“是,哥哥说的是,我们姓李,该同心同德才是。”李汐禾叹息说,“我们同室操戈,只会便宜外人。”
“妹妹能理解就好!”太子说,“母后也是心疼香香,她说的话,你也别放在心上,你好好养身体,等香香身体康复了,孤带她亲自登门道歉,父皇那边,孤也会帮你说情,不会罚太重。”

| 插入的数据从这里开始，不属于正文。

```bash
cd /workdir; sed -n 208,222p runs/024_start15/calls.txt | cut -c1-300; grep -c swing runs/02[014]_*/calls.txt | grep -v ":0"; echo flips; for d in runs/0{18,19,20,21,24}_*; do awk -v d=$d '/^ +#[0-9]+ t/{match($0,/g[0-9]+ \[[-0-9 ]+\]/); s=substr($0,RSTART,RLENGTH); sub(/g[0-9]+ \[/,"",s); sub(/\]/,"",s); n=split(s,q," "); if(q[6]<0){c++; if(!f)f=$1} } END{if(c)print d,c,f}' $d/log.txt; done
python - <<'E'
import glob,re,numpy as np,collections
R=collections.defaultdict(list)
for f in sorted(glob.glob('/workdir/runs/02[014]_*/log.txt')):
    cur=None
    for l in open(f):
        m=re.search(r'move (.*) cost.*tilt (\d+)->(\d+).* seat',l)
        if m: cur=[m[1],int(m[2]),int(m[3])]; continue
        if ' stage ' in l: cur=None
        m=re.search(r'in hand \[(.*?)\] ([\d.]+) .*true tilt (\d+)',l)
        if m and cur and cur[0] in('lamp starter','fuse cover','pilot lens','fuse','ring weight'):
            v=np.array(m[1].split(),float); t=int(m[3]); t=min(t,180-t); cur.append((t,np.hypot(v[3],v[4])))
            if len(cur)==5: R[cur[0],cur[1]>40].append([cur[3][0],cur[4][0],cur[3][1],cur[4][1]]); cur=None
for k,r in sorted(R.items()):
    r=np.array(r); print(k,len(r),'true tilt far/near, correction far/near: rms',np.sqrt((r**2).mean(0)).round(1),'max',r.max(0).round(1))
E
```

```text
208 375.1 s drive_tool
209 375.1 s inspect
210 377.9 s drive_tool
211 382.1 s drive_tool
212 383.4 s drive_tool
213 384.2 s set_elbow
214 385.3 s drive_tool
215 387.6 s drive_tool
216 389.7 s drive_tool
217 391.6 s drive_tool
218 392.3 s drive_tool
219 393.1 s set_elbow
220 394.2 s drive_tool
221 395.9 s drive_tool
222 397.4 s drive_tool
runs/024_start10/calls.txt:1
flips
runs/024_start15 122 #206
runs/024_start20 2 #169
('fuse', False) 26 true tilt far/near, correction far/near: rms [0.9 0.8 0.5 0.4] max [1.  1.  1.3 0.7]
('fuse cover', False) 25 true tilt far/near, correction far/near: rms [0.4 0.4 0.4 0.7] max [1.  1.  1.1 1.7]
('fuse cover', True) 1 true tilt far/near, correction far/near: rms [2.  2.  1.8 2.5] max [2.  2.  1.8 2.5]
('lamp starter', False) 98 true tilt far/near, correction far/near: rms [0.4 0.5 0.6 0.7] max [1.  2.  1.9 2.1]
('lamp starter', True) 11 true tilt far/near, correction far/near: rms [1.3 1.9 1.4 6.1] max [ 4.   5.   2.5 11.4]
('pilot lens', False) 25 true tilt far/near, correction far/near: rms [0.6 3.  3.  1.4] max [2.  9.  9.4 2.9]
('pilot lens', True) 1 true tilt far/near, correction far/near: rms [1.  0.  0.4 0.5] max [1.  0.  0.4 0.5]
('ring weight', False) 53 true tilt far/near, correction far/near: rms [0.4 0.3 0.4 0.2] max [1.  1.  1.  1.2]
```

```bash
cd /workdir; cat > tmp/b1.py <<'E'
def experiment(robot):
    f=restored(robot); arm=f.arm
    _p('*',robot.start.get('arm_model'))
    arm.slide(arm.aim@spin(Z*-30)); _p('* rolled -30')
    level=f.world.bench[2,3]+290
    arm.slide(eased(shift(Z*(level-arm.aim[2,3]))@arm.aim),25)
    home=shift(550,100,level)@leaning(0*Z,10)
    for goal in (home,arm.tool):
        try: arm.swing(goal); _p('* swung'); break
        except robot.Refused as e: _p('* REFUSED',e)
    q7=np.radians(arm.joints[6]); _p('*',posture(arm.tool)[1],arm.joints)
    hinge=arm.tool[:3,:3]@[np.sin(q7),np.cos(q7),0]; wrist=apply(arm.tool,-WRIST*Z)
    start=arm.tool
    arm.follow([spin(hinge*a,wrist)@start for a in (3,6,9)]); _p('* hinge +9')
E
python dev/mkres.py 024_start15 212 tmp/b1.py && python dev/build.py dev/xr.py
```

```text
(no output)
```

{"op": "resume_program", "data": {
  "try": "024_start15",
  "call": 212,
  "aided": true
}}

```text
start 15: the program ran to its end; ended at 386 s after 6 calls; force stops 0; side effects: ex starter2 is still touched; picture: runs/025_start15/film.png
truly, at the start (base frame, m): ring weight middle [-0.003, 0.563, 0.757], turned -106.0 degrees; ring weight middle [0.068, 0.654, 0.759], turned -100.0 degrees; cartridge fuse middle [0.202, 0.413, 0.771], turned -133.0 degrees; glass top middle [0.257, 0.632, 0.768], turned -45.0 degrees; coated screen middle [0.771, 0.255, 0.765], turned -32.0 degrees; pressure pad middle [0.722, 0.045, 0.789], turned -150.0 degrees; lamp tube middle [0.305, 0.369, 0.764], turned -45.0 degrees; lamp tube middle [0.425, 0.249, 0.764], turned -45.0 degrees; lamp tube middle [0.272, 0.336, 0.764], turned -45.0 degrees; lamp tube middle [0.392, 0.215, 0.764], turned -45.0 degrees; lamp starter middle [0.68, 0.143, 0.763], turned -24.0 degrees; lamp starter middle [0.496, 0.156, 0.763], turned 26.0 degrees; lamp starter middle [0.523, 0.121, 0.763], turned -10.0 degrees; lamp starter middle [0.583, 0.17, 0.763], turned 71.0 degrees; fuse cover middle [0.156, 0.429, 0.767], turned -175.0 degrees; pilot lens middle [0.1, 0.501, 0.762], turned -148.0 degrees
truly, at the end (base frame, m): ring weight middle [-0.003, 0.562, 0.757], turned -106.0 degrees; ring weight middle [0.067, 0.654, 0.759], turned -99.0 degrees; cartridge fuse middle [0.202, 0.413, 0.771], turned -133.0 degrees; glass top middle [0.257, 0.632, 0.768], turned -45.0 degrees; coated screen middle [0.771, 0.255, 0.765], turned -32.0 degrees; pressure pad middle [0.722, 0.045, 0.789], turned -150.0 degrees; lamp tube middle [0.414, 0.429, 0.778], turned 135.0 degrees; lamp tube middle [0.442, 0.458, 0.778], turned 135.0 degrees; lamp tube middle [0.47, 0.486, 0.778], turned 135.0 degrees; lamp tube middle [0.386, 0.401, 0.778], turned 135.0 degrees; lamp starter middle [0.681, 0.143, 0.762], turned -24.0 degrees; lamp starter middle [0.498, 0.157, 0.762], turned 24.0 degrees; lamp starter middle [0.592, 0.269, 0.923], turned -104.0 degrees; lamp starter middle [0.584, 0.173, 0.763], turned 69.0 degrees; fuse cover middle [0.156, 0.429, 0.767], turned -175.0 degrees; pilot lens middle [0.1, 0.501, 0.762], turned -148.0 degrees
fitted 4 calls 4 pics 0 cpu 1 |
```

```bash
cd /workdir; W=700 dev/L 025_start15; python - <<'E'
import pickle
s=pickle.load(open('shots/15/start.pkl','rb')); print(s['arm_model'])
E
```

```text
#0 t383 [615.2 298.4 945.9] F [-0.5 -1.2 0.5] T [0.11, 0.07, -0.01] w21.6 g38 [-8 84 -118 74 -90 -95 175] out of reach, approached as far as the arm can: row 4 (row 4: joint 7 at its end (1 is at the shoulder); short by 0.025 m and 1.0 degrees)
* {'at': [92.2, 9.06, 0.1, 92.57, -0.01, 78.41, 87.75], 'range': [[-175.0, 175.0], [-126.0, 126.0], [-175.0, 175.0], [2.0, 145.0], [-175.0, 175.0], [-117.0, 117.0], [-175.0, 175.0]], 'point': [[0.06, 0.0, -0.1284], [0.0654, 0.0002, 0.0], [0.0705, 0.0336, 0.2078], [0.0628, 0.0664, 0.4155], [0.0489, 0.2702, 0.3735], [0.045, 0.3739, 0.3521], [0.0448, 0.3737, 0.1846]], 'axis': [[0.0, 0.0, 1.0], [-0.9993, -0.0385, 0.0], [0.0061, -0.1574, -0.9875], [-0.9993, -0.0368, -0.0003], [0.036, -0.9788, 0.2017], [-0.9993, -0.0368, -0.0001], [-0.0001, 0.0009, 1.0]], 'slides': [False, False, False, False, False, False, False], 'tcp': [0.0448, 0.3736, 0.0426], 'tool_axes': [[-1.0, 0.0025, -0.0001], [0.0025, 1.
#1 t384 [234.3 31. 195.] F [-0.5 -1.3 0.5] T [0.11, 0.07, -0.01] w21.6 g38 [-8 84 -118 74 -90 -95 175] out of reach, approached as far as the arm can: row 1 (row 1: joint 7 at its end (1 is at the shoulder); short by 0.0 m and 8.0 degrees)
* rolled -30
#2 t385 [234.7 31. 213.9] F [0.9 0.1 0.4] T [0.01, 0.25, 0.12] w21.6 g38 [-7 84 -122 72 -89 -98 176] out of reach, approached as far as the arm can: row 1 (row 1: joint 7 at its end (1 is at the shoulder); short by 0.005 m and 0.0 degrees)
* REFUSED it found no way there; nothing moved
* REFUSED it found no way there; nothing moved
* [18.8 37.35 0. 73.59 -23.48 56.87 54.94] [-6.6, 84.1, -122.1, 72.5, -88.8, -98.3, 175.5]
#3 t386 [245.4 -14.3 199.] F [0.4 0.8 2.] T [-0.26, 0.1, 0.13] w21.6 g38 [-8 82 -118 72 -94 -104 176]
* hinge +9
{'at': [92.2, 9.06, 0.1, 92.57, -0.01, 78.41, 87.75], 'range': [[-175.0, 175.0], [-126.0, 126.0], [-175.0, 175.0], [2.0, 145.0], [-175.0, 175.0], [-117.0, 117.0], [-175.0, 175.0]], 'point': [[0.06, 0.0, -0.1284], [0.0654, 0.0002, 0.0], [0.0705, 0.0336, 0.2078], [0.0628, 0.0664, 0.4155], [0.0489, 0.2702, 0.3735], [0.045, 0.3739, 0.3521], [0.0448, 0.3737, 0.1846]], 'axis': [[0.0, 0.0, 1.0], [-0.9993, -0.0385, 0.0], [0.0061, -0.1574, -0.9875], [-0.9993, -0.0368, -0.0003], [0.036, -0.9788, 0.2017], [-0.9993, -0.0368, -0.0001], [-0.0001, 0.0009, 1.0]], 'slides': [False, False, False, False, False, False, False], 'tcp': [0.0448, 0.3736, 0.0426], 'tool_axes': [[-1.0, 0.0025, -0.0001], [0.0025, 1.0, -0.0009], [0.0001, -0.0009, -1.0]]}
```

他没提任何条件,只打感情牌,李汐禾心想,如今才想起打感情牌,是不是太晚了!
可她早有预料,算算十日,河东韦氏也该到盛京了。
宫门已落钥,李汐禾就在宫中歇息,三更过后,皇上从养心殿过来看她。
李汐禾心中骂了一句,年纪大觉少,打扰旁人做什么,她刚受过一顿罚,正需要休息。
可那又怎么样?
这是她的父皇。
说起她的父皇,虽和明君不沾边,却也不是昏君,他接手的已是摇摇欲坠的朝廷。
偏偏,他是被权臣养大的,养得心智简单,所以年少时只顾着情爱,想要和她的母后长相厮守,在他眼里爱情大过天。
当年他最佳的选择是立韦氏为后,母亲为贵妃。
皇后操持中宫,母仪天下,心爱之人护在羽翼,雨露均沾,方能长久。
偏偏,他只认情爱,亲征后被毒打,政令推行受阻,连去后宫也被干预,他心爱之人因此受牵连,他不知怎么办,干脆冷落她的母后。
愚蠢至极!
太子放弃顾家大姑娘,选太子妃,真是随根儿了。
他后来慢慢学习帝王心术,尽量平衡朝局,可他打不过混乱的朝局权力结构,只能兢兢业业地当一个勤勉之君。
可恨,也可怜!
皇上对她的疼爱,多是移情,觉得愧对母亲。他偏心太子,她也不怪。